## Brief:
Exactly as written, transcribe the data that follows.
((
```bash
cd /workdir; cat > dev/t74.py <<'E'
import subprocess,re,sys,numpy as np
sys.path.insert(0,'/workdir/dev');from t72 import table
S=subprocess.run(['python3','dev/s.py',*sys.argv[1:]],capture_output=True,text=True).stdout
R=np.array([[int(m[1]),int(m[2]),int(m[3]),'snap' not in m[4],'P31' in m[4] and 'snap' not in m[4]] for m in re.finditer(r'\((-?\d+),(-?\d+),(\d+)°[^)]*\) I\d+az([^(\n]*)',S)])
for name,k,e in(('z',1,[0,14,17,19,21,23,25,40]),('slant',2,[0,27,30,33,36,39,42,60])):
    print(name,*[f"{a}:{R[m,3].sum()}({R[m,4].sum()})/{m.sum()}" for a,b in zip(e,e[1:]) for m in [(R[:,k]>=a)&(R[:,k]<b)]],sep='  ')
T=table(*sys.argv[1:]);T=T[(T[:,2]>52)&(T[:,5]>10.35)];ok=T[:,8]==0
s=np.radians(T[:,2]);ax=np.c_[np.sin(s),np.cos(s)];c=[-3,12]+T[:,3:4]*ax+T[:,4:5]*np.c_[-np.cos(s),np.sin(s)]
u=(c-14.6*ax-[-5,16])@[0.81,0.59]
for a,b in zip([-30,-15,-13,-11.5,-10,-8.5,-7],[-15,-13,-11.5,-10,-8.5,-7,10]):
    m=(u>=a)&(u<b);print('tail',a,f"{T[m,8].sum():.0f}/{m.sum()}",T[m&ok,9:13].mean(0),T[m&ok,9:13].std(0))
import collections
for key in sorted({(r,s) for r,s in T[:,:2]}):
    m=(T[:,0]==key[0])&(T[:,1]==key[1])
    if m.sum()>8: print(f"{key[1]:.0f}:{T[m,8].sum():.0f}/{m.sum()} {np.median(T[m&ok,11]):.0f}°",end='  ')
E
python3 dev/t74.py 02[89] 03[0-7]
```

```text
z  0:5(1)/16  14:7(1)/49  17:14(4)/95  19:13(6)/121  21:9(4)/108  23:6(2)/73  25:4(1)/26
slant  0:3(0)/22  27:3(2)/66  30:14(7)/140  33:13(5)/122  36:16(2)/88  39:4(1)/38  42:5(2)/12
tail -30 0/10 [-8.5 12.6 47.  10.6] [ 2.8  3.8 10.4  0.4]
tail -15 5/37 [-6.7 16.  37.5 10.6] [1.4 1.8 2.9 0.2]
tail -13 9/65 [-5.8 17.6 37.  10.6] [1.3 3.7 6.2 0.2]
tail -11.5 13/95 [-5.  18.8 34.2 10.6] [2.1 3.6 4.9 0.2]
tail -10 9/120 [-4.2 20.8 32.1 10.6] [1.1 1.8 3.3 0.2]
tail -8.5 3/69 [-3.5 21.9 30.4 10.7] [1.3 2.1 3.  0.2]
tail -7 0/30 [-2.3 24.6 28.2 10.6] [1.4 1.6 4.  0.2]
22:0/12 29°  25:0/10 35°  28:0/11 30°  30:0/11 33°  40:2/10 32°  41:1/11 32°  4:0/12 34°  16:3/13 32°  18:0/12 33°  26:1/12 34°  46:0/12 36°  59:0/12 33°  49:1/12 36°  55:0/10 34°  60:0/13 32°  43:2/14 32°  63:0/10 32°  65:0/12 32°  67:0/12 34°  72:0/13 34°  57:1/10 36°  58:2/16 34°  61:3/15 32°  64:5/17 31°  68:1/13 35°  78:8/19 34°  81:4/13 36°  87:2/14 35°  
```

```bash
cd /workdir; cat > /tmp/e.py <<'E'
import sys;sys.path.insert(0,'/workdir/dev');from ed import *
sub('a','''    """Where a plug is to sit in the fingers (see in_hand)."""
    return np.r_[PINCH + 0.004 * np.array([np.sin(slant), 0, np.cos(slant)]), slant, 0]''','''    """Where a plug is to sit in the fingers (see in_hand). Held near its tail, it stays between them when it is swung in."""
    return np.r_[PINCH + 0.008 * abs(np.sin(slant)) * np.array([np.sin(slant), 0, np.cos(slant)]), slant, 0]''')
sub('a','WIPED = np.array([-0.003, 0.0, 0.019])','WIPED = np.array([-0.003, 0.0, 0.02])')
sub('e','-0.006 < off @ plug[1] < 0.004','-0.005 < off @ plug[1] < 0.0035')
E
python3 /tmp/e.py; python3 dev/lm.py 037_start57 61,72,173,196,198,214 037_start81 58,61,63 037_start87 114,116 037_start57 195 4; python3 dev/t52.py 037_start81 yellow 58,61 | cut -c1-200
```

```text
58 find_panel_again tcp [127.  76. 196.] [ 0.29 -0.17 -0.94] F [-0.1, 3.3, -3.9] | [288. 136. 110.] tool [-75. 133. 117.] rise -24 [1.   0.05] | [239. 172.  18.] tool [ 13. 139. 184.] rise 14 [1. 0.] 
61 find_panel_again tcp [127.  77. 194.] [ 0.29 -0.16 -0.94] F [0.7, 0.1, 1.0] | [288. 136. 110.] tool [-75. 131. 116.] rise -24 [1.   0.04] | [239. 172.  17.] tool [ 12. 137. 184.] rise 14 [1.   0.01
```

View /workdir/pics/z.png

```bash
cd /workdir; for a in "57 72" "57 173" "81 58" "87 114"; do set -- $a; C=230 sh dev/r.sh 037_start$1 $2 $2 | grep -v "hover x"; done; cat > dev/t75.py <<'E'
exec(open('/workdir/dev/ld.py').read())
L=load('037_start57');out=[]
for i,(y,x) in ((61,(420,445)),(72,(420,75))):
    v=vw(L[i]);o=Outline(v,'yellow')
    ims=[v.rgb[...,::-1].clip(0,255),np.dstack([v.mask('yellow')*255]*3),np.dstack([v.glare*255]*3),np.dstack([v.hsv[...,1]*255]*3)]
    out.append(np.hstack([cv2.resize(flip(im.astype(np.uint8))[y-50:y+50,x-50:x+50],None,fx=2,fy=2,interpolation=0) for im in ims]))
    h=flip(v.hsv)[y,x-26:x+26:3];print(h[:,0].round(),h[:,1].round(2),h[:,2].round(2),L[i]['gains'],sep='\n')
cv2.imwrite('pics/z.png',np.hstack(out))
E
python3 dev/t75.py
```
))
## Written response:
```bash
cd /workdir; cat > dev/t74.py <<'E'
import subprocess,re,sys,numpy as np
sys.path.insert(0,'/workdir/dev');from t72 import table
S=subprocess.run(['python3','dev/s.py',*sys.argv[1:]],capture_output=True,text=True).stdout
R=np.array([[int(m[1]),int(m[2]),int(m[3]),'snap' not in m[4],'P31' in m[4] and 'snap' not in m[4]] for m in re.finditer(r'\((-?\d+),(-?\d+),(\d+)°[^)]*\) I\d+az([^(\n]*)',S)])
for name,k,e in(('z',1,[0,14,17,19,21,23,25,40]),('slant',2,[0,27,30,33,36,39,42,60])):
    print(name,*[f"{a}:{R[m,3].sum()}({R[m,4].sum()})/{m.sum()}" for a,b in zip(e,e[1:]) for m in [(R[:,k]>=a)&(R[:,k]<b)]],sep='  ')
T=table(*sys.argv[1:]);T=T[(T[:,2]>52)&(T[:,5]>10.35)];ok=T[:,8]==0
s=np.radians(T[:,2]);ax=np.c_[np.sin(s),np.cos(s)];c=[-3,12]+T[:,3:4]*ax+T[:,4:5]*np.c_[-np.cos(s),np.sin(s)]
u=(c-14.6*ax-[-5,16])@[0.81,0.59]
for a,b in zip([-30,-15,-13,-11.5,-10,-8.5,-7],[-15,-13,-11.5,-10,-8.5,-7,10]):
    m=(u>=a)&(u<b);print('tail',a,f"{T[m,8].sum():.0f}/{m.sum()}",T[m&ok,9:13].mean(0),T[m&ok,9:13].std(0))
import collections
for key in sorted({(r,s) for r,s in T[:,:2]}):
    m=(T[:,0]==key[0])&(T[:,1]==key[1])
    if m.sum()>8: print(f"{key[1]:.0f}:{T[m,8].sum():.0f}/{m.sum()} {np.median(T[m&ok,11]):.0f}°",end='  ')
E
python3 dev/t74.py 02[89] 03[0-7]
```

```text
z  0:5(1)/16  14:7(1)/49  17:14(4)/95  19:13(6)/121  21:9(4)/108  23:6(2)/73  25:4(1)/26
slant  0:3(0)/22  27:3(2)/66  30:14(7)/140  33:13(5)/122  36:16(2)/88  39:4(1)/38  42:5(2)/12
tail -30 0/10 [-8.5 12.6 47.  10.6] [ 2.8  3.8 10.4  0.4]
tail -15 5/37 [-6.7 16.  37.5 10.6] [1.4 1.8 2.9 0.2]
tail -13 9/65 [-5.8 17.6 37.  10.6] [1.3 3.7 6.2 0.2]
tail -11.5 13/95 [-5.  18.8 34.2 10.6] [2.1 3.6 4.9 0.2]
tail -10 9/120 [-4.2 20.8 32.1 10.6] [1.1 1.8 3.3 0.2]
tail -8.5 3/69 [-3.5 21.9 30.4 10.7] [1.3 2.1 3.  0.2]
tail -7 0/30 [-2.3 24.6 28.2 10.6] [1.4 1.6 4.  0.2]
22:0/12 29°  25:0/10 35°  28:0/11 30°  30:0/11 33°  40:2/10 32°  41:1/11 32°  4:0/12 34°  16:3/13 32°  18:0/12 33°  26:1/12 34°  46:0/12 36°  59:0/12 33°  49:1/12 36°  55:0/10 34°  60:0/13 32°  43:2/14 32°  63:0/10 32°  65:0/12 32°  67:0/12 34°  72:0/13 34°  57:1/10 36°  58:2/16 34°  61:3/15 32°  64:5/17 31°  68:1/13 35°  78:8/19 34°  81:4/13 36°  87:2/14 35°  
```

```bash
cd /workdir; cat > /tmp/e.py <<'E'
import sys;sys.path.insert(0,'/workdir/dev');from ed import *
sub('a','''    """Where a plug is to sit in the fingers (see in_hand)."""
    return np.r_[PINCH + 0.004 * np.array([np.sin(slant), 0, np.cos(slant)]), slant, 0]''','''    """Where a plug is to sit in the fingers (see in_hand). Held near its tail, it stays between them when it is swung in."""
    return np.r_[PINCH + 0.008 * abs(np.sin(slant)) * np.array([np.sin(slant), 0, np.cos(slant)]), slant, 0]''')
sub('a','WIPED = np.array([-0.003, 0.0, 0.019])','WIPED = np.array([-0.003, 0.0, 0.02])')
sub('e','-0.006 < off @ plug[1] < 0.004','-0.005 < off @ plug[1] < 0.0035')
E
python3 /tmp/e.py; python3 dev/lm.py 037_start57 61,72,173,196,198,214 037_start81 58,61,63 037_start87 114,116 037_start57 195 4; python3 dev/t52.py 037_start81 yellow 58,61 | cut -c1-200
```

```text
58 find_panel_again tcp [127.  76. 196.] [ 0.29 -0.17 -0.94] F [-0.1, 3.3, -3.9] | [288. 136. 110.] tool [-75. 133. 117.] rise -24 [1.   0.05] | [239. 172.  18.] tool [ 13. 139. 184.] rise 14 [1. 0.] 
61 find_panel_again tcp [127.  77. 194.] [ 0.29 -0.16 -0.94] F [0.7, 0.1, 1.0] | [288. 136. 110.] tool [-75. 131. 116.] rise -24 [1.   0.04] | [239. 172.  17.] tool [ 12. 137. 184.] rise 14 [1.   0.01
```

View /workdir/pics/z.png

```bash
cd /workdir; for a in "57 72" "57 173" "81 58" "87 114"; do set -- $a; C=230 sh dev/r.sh 037_start$1 $2 $2 | grep -v "hover x"; done; cat > dev/t75.py <<'E'
exec(open('/workdir/dev/ld.py').read())
L=load('037_start57');out=[]
for i,(y,x) in ((61,(420,445)),(72,(420,75))):
    v=vw(L[i]);o=Outline(v,'yellow')
    ims=[v.rgb[...,::-1].clip(0,255),np.dstack([v.mask('yellow')*255]*3),np.dstack([v.glare*255]*3),np.dstack([v.hsv[...,1]*255]*3)]
    out.append(np.hstack([cv2.resize(flip(im.astype(np.uint8))[y-50:y+50,x-50:x+50],None,fx=2,fy=2,interpolation=0) for im in ims]))
    h=flip(v.hsv)[y,x-26:x+26:3];print(h[:,0].round(),h[:,1].round(2),h[:,2].round(2),L[i]['gains'],sep='\n')
cv2.imwrite('pics/z.png',np.hstack(out))
E
python3 dev/t75.py
```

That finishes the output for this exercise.